Namun landasan hukum yang digunakan pihak kepolisian dinilai oleh banyak pakar hukum sangat kontradiktif. Pertama, jika kedua tersangka dikhawatirkan akan melarikan diri, bukankah selama ini kedua tersangka menunjukkan sikap yang kooperatif dengan melakukan wajib lapor sebagaimana disyaratkan. Bahkan keduanya tidak menolak dan siap menghadap ke Mabes polri jika sewaktu-waktu keterangannya dibutuhkan.
Kedua, juga sangat kontradiktif jika kedua tersangka dianggap dapat merusak atau menghilangkan barang bukti. Bukankah Polri telah memiliki bukti cukup serta telah menyita barang bukti atau memiliki kewenangan menyita barang bukti yang masih ada pada tersangka? Tudingan semacam ini jelas mengada-ada.

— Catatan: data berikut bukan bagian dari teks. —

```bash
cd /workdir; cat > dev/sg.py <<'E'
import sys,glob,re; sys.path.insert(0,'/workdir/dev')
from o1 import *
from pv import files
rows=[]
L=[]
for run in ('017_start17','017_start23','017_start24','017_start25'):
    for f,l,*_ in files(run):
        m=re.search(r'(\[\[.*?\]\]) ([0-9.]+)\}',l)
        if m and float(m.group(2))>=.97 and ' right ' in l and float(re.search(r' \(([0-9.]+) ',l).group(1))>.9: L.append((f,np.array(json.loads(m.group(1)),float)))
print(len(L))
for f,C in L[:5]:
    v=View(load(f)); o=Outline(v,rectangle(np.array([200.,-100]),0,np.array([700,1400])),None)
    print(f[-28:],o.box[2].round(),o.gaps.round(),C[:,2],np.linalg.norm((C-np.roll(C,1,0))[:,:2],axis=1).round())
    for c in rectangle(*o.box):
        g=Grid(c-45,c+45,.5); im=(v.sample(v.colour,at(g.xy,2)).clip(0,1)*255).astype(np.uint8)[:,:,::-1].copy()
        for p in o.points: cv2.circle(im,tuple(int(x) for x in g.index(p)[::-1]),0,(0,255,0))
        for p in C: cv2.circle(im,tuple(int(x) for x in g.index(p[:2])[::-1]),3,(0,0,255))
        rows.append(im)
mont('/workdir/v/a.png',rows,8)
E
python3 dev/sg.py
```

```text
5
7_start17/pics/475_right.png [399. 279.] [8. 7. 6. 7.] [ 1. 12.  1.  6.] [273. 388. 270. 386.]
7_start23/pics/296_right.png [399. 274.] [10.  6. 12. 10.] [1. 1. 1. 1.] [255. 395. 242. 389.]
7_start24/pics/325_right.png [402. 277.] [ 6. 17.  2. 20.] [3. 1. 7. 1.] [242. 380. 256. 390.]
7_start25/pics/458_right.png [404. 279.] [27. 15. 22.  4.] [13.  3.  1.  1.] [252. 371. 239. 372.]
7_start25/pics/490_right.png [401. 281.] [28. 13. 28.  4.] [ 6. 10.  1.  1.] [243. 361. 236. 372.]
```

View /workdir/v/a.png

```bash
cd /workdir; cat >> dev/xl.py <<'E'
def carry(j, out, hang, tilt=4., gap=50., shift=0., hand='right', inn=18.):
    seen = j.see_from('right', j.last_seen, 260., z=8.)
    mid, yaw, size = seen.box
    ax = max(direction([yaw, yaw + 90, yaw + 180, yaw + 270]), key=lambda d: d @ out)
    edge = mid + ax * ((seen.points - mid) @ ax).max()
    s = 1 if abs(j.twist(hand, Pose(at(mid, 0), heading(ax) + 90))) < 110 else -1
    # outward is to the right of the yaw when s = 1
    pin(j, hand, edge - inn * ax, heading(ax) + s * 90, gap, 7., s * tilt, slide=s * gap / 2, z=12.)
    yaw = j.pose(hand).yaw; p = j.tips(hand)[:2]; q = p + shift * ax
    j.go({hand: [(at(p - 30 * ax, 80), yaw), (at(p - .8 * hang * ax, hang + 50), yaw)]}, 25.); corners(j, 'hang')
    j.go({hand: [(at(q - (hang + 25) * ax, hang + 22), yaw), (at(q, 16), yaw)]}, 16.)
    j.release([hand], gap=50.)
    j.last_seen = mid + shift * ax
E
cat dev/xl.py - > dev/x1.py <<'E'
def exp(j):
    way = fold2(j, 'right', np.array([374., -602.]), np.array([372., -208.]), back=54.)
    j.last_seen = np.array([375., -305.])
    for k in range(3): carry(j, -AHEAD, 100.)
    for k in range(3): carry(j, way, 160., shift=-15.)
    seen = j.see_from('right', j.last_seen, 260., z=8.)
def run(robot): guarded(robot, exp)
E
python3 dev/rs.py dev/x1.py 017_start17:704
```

Terakhir, kesan mengada-ada semakin kuat dengan alasan penahan atas dasar hukum subyektif yang didalamnya menyebutkan akan adanya kekhawatiran tersangka akan mengulangi tindak pidana. Padahal tersangka telah dicabut kewenangannya dari ketua KPK aktif menjadi non aktif karena dijerat pasal penyalahgunaan wewenang dan penyuapan. Lalu kewenangan apa lagi yang mereka miliki sehingga diindikasikan dapat mengulangi tindak pidana?
Dan yang paling naïf, keduanya ditahan juga karena kerap menggelar jumpa pers. Dan hal itu dianggap mengganggu proses penyidikan karena dapat mempengaruhi opini publik. Bukankah hak berpendapat adalah hak setiap warga negara dan termaktub dalam UUD? Lagipula menggelar jumpa pers bukanlah tindak pidana. Tapi mengapa tiba-tiba menggelar jumpa pers yang dilakukan Bibit-Chandra justru menjadi delik pidana?
Benarkah Polri hendak menunjukkan kekuasaannya dan mempengaruhi opini publik dengan penjelasan-penjelasan hukum yang cenderung sesat?
“Baca apa sich kok serius amat. Amat saja tak pernah serius?” tiba-tiba Istri Cak Kus menepuk bahu suaminya yang sedari tadi memelototi Headline Koran langganannya itu.
“Hus…..Amat tak pernah serius karena Amat sakit mental!” kedua suami istri itu lalu tertawa.
“ini Lo baca berita Bibit-Chandra yang ditahan Polisi. KPK versus Polisi.”
“Oooo…..soal pertarungan Cicak dan Buaya itu to, Pak!? Kalau Cicak dan Buaya lagi ‘berperang’ begini Orang Utan pilih siapa?”
“kau pikir suamimu ini orang utan. Kau pikir negara ini hutan rimba apa?.
”Emang gitu keadaannya. He….he….he…ayo jawab, sampeyan pilih siapa?”
“Yach….kalau di dunia hewan sich…Cicak gak mungkin menang lawan buaya, dik. Tapi ada cerita anak-anak yang popular kalau Gajah yang besar itu bisa kalah lawan semut karena semut kompak dan bersatu bersama koloni semut melawan gajah.
“Tapi ini khan bukan cerita Gajah dan Semut. Ini cerita Cicak dan Buaya. Lain to akhir ceritanya.”
“Tergantung dalangnya, dik. Kalau dalangnya mau gajah menang dan semut kalah meski jumlahnya banyak ya bisa saja. Tapi dalam kasus Cicak versus Buaya ini aku mendukung Cicak.”
“Walau nanti akhirnya Cicak kalah?”
“Kalau kalah kita bikin cerita sendiri saja dan ceritanya dibuat menang. Seperti yang dilakukan Amerika yang kalah perang melawan Vietnam. Amrik kemudian bikin film-film hero seperti Rambo dan Commando yang selalu menang.”
“iya…ya…memang cerita bergantung pada dalangnya.”